Il n’y a pour cela qu’à poser de suite les choses déjà établies. Toute idée a pour objet quelque vérité ; cette vérité est immuable et éternelle, et comme telle, est l’objet de la science ; cette vérité subsiste éternellement en Dieu, dans ses idées éternelles comme les appelle Platon, dans ses raisons immuables, comme les appelle saint Augustin, et tout cela, c’est Dieu même. Il est donc autant impossible que la vérité qui répond précisément à l’idée change jamais, qu’il est impossible que Dieu ne soit pas ; et ainsi, quand on sera assuré d’avoir démêlé précisément ce qui répond à notre idée, on aura trouvé l’essence invariable des choses, et on pourra dire qu’il est impossible qu’elles soient jamais autrement.

Tout est individuel et particulier dans la nature.

Après avoir connu l’universalité des idées, il faut maintenant considérer d’où elle vient ; et pour cela, il faut supposer, avant toutes choses, que dans la nature tout est individuel et particulier.

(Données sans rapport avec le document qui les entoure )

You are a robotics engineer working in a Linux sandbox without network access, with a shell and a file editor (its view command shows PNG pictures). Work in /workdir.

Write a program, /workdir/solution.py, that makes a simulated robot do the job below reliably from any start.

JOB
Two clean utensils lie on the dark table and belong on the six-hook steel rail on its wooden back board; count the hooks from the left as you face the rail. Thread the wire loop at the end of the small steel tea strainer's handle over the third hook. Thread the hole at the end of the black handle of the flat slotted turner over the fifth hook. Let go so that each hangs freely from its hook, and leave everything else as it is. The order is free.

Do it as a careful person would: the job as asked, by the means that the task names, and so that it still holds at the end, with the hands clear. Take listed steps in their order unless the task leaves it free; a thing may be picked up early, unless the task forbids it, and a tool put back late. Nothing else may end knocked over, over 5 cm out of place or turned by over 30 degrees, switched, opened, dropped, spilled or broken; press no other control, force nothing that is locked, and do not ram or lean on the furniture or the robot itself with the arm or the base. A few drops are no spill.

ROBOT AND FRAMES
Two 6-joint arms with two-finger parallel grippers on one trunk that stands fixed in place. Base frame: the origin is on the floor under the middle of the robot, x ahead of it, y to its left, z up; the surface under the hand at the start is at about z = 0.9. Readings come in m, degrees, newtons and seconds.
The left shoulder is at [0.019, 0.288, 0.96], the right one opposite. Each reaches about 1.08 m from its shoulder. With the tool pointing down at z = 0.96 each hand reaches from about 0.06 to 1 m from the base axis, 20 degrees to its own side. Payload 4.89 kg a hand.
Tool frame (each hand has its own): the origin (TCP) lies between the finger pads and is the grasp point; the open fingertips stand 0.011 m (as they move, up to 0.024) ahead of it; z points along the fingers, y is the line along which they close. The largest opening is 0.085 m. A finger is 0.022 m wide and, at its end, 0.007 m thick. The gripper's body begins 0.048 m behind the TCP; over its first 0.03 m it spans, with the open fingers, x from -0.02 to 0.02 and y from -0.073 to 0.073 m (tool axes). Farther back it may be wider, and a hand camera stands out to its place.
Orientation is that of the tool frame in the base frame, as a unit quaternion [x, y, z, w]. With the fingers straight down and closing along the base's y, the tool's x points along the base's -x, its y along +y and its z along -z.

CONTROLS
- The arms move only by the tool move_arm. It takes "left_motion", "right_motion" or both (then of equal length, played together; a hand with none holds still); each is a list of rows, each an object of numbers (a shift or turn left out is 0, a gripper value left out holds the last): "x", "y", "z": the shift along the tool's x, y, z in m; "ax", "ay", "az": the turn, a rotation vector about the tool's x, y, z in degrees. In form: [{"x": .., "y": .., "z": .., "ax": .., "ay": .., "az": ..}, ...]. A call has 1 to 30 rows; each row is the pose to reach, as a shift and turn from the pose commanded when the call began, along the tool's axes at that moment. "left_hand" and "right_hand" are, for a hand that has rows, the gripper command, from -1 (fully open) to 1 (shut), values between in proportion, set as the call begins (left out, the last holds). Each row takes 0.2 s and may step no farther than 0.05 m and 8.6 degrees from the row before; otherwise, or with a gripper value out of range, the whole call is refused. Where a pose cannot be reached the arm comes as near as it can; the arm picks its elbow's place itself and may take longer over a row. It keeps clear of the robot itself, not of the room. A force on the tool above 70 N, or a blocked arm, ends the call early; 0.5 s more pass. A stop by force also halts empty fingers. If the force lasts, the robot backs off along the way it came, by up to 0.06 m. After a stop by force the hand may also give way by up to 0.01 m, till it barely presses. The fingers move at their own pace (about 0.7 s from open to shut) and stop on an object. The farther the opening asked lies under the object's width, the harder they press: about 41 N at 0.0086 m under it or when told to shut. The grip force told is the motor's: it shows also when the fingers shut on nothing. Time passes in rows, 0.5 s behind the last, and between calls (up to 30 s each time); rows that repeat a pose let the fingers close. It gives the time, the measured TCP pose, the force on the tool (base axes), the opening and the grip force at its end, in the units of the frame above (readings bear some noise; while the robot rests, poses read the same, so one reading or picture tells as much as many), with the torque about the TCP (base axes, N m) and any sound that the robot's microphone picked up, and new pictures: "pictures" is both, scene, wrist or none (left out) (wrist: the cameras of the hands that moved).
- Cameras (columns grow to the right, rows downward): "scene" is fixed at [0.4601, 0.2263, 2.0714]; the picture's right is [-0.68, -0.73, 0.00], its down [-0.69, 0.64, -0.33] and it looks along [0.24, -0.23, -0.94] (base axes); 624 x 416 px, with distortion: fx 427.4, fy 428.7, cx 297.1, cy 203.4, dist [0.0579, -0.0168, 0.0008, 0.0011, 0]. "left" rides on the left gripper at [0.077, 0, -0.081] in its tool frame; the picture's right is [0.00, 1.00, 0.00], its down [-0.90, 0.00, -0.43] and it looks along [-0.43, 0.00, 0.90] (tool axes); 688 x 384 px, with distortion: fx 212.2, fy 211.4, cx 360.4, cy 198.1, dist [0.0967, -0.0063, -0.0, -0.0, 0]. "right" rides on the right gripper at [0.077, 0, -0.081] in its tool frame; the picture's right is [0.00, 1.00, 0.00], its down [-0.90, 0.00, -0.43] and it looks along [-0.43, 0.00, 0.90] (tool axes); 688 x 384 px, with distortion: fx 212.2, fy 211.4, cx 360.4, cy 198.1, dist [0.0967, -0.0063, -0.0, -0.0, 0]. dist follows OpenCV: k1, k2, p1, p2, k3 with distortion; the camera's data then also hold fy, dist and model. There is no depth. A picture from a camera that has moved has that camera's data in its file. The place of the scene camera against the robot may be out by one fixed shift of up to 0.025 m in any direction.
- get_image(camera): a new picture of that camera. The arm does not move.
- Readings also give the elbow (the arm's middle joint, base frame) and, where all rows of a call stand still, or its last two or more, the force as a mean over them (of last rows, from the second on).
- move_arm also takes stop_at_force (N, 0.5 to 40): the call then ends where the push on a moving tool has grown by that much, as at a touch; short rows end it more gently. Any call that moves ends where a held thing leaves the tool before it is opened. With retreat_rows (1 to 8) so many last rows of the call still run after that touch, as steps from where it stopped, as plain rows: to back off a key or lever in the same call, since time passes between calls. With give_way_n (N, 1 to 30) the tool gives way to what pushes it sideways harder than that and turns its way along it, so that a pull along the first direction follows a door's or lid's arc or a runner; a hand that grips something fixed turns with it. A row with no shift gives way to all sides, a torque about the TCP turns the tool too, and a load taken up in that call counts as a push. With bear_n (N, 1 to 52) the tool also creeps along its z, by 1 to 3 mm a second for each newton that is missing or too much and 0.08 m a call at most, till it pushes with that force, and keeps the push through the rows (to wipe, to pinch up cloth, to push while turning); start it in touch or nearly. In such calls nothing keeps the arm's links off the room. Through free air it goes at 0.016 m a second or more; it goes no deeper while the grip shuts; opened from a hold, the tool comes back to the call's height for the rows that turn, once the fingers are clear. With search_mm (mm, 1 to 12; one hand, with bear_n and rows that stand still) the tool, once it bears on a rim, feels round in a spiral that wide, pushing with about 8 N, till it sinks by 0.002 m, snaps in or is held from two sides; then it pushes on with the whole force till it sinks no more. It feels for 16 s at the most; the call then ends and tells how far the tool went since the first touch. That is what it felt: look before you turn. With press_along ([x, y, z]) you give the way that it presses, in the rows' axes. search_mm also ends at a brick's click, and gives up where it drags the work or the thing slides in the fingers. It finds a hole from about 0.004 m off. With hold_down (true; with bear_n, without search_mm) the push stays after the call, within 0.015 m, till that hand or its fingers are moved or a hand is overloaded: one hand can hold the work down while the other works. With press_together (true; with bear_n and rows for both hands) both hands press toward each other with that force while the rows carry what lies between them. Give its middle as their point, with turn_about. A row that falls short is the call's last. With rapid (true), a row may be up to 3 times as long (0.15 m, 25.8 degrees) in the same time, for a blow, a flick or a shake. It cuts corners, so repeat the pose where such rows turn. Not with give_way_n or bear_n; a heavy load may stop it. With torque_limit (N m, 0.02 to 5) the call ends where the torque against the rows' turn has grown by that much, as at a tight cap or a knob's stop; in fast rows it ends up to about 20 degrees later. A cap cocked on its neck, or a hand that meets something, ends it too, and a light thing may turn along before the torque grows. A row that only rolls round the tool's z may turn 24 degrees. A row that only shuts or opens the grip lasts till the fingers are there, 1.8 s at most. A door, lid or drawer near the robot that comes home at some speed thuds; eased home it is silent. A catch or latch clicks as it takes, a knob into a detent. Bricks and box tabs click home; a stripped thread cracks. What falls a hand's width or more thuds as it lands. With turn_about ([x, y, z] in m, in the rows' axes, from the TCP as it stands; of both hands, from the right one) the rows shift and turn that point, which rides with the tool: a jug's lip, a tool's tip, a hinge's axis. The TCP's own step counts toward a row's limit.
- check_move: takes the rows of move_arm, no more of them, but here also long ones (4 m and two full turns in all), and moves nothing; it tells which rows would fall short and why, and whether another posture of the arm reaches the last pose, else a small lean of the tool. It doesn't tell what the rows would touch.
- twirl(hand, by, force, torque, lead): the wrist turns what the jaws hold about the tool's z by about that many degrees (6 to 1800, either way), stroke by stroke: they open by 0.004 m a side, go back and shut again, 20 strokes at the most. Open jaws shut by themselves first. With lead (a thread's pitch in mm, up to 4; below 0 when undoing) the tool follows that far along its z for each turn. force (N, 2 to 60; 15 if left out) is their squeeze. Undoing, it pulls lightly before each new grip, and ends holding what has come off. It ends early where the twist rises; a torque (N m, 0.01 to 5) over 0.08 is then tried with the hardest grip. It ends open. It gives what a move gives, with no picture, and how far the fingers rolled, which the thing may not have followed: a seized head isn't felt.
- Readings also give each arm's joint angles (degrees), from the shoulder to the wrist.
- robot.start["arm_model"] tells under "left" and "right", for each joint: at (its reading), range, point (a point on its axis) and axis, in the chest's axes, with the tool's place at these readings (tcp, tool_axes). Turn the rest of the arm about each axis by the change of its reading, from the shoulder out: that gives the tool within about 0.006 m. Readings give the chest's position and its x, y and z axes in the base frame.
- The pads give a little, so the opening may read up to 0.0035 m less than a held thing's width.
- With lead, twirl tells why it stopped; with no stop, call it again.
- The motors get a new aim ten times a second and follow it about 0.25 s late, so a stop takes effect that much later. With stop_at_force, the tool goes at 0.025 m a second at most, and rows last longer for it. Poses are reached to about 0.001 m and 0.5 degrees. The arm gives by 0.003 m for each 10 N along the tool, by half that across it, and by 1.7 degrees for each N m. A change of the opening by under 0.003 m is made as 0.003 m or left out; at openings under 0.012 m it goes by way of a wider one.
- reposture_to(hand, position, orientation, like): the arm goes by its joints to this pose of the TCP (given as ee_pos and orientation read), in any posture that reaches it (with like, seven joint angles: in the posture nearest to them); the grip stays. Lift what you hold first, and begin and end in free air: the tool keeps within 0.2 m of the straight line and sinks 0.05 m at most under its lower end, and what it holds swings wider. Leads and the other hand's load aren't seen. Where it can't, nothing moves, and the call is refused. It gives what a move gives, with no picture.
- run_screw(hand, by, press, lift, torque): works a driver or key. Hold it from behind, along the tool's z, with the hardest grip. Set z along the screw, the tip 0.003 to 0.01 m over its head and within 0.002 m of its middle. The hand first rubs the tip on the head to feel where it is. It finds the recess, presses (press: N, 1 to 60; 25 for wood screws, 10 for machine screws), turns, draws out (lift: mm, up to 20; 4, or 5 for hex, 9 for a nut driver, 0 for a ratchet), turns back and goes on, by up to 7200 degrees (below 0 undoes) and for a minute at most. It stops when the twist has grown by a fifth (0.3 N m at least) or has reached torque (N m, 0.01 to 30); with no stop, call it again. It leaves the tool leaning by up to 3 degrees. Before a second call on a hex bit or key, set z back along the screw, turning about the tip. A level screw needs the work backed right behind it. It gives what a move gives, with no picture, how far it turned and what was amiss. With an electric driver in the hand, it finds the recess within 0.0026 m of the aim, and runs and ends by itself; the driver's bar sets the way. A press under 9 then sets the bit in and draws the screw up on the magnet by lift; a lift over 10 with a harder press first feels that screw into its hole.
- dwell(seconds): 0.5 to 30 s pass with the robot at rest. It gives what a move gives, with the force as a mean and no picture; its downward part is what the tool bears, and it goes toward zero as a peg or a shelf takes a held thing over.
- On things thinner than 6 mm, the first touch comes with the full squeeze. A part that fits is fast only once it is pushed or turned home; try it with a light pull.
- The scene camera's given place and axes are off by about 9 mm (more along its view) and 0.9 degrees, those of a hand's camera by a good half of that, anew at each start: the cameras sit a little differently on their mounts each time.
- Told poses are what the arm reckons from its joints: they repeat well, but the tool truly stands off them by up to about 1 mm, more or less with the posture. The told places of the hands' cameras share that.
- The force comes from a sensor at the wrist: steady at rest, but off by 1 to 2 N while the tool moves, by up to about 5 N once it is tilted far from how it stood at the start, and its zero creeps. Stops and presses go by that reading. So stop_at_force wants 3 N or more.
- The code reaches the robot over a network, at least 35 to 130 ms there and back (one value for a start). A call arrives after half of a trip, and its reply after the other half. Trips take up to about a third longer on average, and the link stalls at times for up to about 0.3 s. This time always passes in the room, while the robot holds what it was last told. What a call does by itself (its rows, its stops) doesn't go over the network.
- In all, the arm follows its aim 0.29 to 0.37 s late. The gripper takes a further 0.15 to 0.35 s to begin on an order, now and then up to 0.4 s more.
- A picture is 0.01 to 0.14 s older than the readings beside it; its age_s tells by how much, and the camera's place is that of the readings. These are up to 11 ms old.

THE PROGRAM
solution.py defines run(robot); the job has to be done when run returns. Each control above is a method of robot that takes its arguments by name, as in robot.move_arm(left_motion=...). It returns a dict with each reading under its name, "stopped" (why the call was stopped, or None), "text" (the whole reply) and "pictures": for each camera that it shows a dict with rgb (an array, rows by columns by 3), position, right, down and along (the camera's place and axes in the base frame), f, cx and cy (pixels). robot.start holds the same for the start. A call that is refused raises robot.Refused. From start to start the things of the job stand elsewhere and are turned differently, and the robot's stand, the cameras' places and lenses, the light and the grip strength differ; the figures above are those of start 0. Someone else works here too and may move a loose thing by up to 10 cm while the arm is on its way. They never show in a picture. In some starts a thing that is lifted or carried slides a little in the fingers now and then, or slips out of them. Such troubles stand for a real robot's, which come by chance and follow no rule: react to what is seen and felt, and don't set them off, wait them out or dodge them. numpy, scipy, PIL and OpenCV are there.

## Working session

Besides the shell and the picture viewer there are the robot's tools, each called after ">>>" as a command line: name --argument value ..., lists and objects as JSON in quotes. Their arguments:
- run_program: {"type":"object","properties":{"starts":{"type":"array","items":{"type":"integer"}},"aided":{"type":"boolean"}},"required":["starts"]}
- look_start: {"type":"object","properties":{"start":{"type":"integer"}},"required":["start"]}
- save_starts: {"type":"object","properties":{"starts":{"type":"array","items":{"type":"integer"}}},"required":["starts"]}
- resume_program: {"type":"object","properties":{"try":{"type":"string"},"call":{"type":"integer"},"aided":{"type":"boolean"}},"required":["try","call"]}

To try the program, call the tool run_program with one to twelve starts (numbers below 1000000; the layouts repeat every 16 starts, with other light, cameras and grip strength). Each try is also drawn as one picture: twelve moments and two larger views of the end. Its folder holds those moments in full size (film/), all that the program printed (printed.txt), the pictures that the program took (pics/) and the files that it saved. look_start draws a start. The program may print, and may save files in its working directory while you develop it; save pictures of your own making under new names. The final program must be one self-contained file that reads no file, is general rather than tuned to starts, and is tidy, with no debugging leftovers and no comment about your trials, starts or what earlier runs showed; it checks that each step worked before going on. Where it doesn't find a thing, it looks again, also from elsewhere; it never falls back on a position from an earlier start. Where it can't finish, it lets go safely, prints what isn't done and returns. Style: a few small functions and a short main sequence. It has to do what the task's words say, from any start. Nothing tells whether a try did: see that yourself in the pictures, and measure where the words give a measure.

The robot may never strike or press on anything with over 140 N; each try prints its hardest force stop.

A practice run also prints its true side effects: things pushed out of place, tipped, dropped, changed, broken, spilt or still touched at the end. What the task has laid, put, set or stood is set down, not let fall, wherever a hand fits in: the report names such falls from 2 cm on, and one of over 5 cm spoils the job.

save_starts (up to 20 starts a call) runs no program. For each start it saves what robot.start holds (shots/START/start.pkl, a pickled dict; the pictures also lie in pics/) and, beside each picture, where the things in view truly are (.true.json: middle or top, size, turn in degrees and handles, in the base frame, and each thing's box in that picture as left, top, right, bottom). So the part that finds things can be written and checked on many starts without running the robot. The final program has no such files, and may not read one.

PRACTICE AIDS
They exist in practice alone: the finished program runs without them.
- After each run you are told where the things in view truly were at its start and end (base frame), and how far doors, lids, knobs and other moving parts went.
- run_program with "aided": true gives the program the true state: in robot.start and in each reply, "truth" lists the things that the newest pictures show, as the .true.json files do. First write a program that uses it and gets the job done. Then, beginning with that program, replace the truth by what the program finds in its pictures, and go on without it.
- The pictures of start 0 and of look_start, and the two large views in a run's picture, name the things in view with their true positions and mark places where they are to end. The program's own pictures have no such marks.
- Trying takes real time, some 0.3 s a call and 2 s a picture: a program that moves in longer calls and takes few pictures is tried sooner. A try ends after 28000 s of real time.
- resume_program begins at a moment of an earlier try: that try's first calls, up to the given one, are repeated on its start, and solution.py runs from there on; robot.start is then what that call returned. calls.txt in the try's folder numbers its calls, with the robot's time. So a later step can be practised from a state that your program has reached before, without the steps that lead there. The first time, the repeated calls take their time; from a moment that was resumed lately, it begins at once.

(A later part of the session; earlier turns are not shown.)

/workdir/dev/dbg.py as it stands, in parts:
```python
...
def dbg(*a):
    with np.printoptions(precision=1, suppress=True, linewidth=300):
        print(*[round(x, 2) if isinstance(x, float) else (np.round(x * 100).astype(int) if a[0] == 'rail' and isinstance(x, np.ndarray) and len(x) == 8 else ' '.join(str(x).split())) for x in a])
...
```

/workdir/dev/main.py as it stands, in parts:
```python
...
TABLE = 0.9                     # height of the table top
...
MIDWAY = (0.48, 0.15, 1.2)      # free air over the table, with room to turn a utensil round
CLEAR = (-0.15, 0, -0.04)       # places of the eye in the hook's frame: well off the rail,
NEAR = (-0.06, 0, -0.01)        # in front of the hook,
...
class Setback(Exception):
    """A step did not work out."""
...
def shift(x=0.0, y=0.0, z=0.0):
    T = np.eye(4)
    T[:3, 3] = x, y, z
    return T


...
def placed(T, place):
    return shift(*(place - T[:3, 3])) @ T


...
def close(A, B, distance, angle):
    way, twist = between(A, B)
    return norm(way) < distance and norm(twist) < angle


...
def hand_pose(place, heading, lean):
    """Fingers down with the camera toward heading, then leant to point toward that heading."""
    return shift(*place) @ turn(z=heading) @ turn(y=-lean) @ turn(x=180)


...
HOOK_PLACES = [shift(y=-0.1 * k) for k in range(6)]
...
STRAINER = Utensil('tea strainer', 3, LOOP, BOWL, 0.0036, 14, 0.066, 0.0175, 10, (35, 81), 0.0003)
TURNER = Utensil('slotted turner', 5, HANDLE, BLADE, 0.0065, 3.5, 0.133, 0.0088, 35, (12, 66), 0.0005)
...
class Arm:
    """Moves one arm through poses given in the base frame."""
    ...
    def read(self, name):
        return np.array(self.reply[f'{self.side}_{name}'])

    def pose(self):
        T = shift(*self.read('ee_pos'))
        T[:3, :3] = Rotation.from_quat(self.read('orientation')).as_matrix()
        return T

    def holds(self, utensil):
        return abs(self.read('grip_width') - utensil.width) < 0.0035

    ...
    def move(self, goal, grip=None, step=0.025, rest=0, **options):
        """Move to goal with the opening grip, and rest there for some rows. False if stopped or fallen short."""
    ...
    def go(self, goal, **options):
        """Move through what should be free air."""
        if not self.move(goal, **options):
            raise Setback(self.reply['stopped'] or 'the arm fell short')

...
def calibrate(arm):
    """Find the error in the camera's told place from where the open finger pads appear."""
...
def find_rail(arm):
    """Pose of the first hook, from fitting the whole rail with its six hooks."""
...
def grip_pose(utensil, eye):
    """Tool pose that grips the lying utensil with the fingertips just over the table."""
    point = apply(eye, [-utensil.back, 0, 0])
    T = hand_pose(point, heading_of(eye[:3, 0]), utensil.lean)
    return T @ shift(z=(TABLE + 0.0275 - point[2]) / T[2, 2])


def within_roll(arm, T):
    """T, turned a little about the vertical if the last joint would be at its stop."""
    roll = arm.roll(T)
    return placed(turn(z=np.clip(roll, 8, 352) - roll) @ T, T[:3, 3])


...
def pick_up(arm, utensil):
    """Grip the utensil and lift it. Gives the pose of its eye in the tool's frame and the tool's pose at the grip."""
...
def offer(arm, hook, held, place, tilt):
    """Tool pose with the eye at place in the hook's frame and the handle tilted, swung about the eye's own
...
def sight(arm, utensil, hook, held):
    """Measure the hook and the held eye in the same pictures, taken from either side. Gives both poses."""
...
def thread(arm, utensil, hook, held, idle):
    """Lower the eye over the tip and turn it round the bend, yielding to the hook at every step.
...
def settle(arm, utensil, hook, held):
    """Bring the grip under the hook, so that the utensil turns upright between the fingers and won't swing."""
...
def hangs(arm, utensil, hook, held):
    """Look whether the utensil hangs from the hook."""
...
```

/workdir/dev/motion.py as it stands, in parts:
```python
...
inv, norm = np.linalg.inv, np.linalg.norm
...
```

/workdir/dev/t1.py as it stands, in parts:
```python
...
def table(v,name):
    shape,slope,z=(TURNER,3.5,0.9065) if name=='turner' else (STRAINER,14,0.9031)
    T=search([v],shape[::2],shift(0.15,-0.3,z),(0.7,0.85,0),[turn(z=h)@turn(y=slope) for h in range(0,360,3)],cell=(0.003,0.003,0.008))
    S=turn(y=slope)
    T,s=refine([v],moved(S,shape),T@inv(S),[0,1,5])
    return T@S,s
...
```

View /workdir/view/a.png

Il n’y a point de triangle qui subsiste en général ; il n’y a que des triangles particuliers qu’on peut montrer au doigt et à l’œil ; il n’y a point d’âme raisonnable en général ; toute âme raisonnable qui subsiste est quelque chose de déterminé qui ne peut jamais composer qu’un seul et même homme distingué de tous les autres. On enseigne en métaphysique que la première propriété qui convient à une chose existante, c’est l’unité individuelle, et par là incommunicable. Cette vérité ne demande pas de preuve et ne veut qu’un moment de réflexion pour être entendue.

L’universel est dans la pensée ou dans l’idée.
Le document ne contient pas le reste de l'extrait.